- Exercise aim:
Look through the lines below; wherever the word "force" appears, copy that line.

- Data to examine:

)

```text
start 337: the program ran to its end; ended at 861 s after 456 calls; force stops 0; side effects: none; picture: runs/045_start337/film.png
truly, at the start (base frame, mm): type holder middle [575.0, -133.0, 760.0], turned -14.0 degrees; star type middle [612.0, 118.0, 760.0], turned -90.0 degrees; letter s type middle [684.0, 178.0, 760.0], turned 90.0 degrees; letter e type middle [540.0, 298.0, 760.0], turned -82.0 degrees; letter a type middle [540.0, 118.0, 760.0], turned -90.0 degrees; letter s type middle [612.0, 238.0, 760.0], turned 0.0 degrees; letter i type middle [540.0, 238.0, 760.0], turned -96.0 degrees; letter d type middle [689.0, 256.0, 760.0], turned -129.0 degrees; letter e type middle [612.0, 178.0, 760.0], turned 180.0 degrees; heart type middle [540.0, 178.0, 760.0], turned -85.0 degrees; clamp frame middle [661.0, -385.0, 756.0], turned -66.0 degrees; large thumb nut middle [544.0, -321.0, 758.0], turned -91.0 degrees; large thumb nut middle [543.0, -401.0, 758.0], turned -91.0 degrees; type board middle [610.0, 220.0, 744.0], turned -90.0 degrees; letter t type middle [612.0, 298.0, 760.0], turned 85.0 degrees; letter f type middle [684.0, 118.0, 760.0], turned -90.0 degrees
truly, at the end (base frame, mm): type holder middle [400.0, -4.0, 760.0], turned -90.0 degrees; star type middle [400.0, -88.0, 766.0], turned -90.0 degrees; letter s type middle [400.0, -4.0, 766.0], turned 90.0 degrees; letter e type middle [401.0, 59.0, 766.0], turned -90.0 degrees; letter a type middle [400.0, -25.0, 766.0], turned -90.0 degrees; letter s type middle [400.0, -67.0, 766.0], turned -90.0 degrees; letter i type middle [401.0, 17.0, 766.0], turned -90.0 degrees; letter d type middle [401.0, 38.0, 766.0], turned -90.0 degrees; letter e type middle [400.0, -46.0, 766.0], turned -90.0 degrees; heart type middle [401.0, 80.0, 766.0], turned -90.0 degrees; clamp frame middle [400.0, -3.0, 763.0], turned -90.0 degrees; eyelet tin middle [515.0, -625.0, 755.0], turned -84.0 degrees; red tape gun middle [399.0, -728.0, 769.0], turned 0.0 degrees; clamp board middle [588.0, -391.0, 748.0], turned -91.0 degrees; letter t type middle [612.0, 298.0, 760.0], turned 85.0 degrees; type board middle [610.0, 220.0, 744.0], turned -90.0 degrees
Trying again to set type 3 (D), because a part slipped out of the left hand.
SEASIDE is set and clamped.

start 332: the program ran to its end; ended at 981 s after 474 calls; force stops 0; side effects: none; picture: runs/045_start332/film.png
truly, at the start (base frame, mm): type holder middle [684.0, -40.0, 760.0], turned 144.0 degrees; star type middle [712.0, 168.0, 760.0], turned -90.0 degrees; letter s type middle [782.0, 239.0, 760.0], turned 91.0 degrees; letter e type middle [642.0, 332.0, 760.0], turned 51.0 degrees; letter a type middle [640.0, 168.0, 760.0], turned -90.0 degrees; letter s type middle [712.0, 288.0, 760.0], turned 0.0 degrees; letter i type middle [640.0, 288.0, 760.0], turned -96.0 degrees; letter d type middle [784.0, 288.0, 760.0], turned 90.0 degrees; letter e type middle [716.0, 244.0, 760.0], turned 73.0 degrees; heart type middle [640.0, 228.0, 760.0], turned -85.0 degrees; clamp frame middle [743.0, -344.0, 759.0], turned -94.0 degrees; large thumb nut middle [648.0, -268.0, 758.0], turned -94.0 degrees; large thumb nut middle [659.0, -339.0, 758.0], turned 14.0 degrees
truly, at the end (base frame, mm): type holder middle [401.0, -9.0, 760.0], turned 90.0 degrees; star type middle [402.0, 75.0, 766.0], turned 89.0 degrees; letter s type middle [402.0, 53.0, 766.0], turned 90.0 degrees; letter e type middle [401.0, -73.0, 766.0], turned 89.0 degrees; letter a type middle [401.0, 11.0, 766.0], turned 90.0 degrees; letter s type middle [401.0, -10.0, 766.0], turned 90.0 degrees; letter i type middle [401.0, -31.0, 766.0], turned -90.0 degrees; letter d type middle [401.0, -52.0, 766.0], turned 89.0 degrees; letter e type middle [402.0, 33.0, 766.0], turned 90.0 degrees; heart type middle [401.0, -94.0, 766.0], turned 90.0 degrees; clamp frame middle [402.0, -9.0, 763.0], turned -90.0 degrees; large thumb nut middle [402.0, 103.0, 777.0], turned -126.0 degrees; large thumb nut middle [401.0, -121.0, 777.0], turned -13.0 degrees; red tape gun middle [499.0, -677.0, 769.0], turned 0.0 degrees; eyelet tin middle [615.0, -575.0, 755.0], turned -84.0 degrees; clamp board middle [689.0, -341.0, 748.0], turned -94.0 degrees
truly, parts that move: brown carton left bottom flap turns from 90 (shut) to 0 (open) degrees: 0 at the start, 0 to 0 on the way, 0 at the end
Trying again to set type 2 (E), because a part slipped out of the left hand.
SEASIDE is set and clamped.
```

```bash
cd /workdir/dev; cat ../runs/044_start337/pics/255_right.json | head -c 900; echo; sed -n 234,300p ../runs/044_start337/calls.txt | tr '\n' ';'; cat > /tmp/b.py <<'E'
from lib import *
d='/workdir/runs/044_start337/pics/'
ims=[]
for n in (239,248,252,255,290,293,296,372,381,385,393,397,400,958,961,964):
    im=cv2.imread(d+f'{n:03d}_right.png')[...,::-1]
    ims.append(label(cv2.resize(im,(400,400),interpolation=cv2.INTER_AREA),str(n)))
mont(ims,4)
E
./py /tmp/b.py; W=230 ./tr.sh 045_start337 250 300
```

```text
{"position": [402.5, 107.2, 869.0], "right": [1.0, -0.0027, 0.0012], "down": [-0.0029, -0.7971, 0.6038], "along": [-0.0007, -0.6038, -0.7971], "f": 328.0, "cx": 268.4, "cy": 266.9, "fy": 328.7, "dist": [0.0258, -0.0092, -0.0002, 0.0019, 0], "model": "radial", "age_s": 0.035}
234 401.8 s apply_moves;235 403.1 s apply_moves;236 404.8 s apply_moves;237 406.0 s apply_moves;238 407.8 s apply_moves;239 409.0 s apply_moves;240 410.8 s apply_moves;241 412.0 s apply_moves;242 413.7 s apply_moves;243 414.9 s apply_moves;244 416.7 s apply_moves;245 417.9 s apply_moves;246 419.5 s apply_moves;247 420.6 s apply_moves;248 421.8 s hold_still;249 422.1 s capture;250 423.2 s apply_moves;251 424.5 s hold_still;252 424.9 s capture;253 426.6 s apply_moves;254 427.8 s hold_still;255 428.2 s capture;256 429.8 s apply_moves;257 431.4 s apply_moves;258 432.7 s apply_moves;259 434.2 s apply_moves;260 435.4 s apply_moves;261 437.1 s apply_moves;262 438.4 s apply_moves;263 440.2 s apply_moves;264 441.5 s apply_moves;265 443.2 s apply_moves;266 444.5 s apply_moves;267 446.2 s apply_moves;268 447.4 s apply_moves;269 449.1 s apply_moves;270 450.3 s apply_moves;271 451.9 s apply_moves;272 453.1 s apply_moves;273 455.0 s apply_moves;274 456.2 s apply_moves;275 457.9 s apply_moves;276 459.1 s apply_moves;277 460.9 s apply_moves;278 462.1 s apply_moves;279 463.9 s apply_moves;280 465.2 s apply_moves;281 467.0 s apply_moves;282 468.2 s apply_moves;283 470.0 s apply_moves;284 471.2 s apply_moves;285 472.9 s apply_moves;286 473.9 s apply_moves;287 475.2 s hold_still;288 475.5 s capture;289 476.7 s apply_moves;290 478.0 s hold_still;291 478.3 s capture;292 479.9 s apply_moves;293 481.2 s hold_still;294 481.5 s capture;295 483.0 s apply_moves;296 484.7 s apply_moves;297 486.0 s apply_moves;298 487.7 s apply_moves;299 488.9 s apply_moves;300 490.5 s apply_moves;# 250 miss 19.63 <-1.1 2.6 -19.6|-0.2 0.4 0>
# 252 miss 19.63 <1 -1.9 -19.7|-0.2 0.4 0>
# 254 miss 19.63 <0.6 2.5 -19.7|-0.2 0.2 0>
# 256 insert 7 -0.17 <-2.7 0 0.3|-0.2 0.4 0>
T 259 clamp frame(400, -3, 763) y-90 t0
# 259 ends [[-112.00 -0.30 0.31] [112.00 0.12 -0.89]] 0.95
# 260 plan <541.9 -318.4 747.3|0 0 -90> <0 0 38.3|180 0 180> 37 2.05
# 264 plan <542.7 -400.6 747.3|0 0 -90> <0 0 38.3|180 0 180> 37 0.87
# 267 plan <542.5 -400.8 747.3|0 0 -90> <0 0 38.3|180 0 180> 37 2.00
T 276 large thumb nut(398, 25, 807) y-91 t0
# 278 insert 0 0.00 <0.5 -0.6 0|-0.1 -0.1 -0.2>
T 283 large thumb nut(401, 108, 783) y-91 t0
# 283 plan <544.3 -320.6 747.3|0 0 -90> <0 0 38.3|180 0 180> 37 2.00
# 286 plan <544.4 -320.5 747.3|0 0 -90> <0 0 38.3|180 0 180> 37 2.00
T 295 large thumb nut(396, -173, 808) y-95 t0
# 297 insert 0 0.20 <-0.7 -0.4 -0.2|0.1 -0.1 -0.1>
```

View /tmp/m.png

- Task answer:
start 337: the program ran to its end; ended at 861 s after 456 calls; force stops 0; side effects: none; picture: runs/045_start337/film.png
start 332: the program ran to its end; ended at 981 s after 474 calls; force stops 0; side effects: none; picture: runs/045_start332/film.png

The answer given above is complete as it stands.